Fresh off the air engine project, we were given the task to design and build something for our second project. I thought the air engine was neat, but a real engine is better. I spent a lot of time designing a two stroke engine which I detail the build of here.
If you want to build it for yourself you can download the plans here.
I decided to go ahead and get the hardest part completed first, so I started with the cylinder. I cut a 1" piece of 3/4" square 1018 Steel bar stock on the band saw.

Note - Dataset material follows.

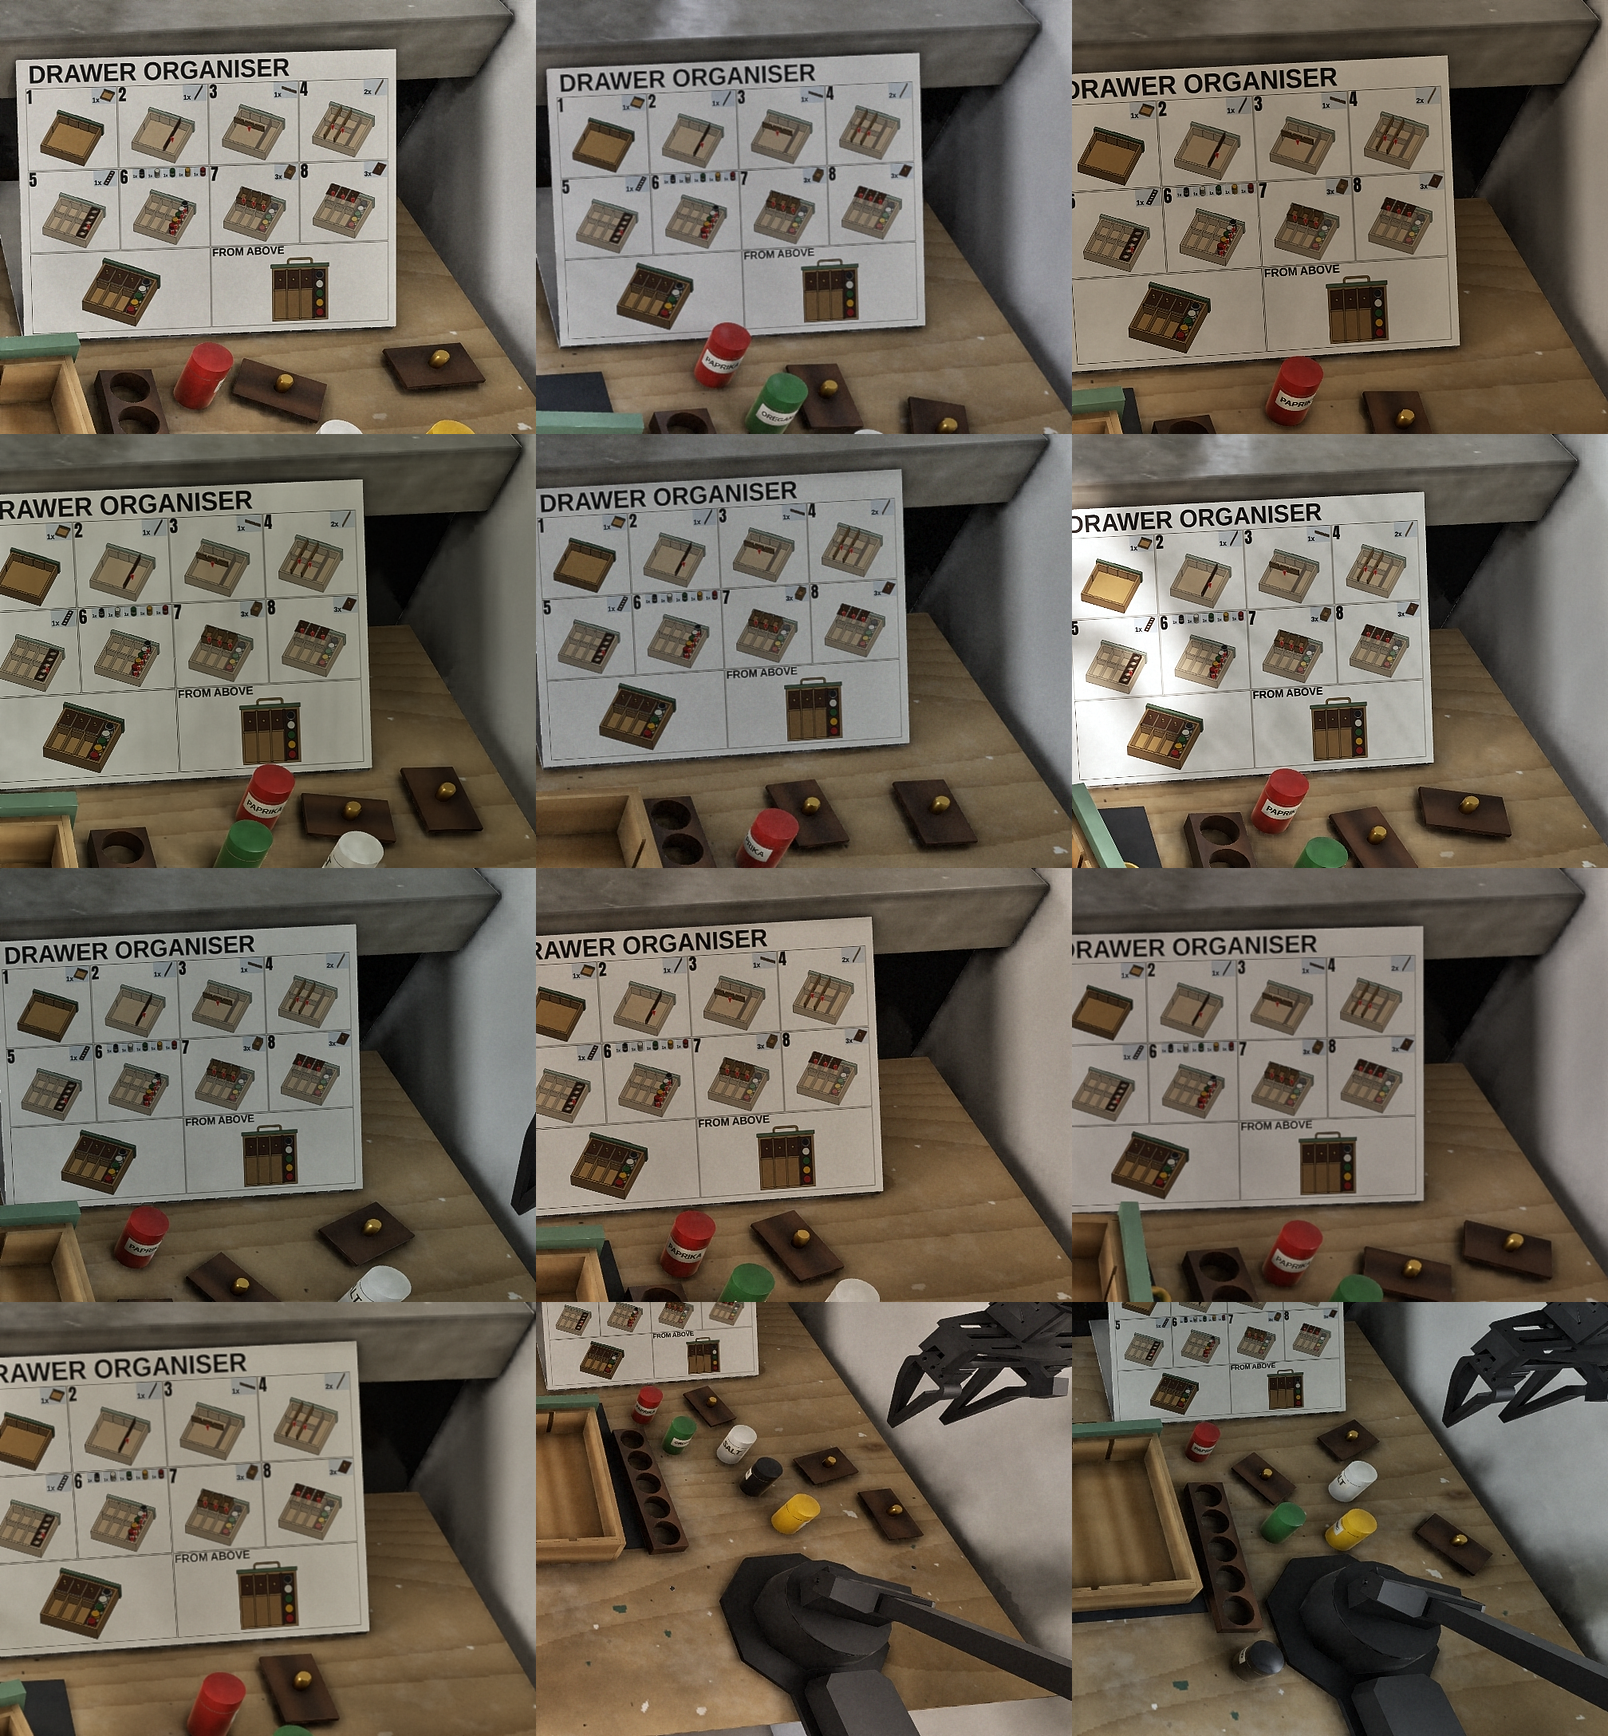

Clamping the piece in the mill, using a 1/2" endmill, I faced off the two ends to make them square and to bring the piece down to length. Next I clamped the piece so that what would be the bottom faced up, this is so that when I bored the hole the very slight spring back of the tool would cause the bottom to be of larger diameter than the top - piston fit near the top of the cylinder is much more critical than near the bottom. Using the edge finder I located to a corner of the piece and counted off to the center (I noted what corner it was so I could locate from the same one when making the crank case for consistency and the help ensure the holes line up). I drilled up to 25/64". Then with the mill boring head and the largest boring bar that would fit the hole, I bored it up to 7/16" using the powerfeed set at the slowest feed to obtain a good finish. This could also be done on a lathe, I chose the mill because I figured the large Bridgeport mill would give a more accurate hole than the rather sloppy smithy lathes, also I like to avoid the four jaw chuck as much as possible. I marked the end I bored from with a sharpie as bottom. At this point I had a rectangular prism with a 7/16" hole bored into it.
The next step is done in the lathe. As much as I avoid using four jaw chuck I had to use one for the next step. Clamp the piece with the bottom facing out, getting the piece centered was a lot easier thanks to the hole I bored in it. I used copper jaws to keep the chuck jaws from marring the part. I cut the .035" step on the bottom them flipped the piece around and cut the .035" step on the top.
In order to securely hold the part (and keep from using the four jaw chuck) when cutting the fins, I made a fixture that would have a recess to accept the step on the bottom (or top) of the piece, holding the piece securely with a bolt. In the illustration of the fixture below has a bolt and nut, the way mine was made had the bolt threading into a tapped hole in the fixture, eliminating the nut.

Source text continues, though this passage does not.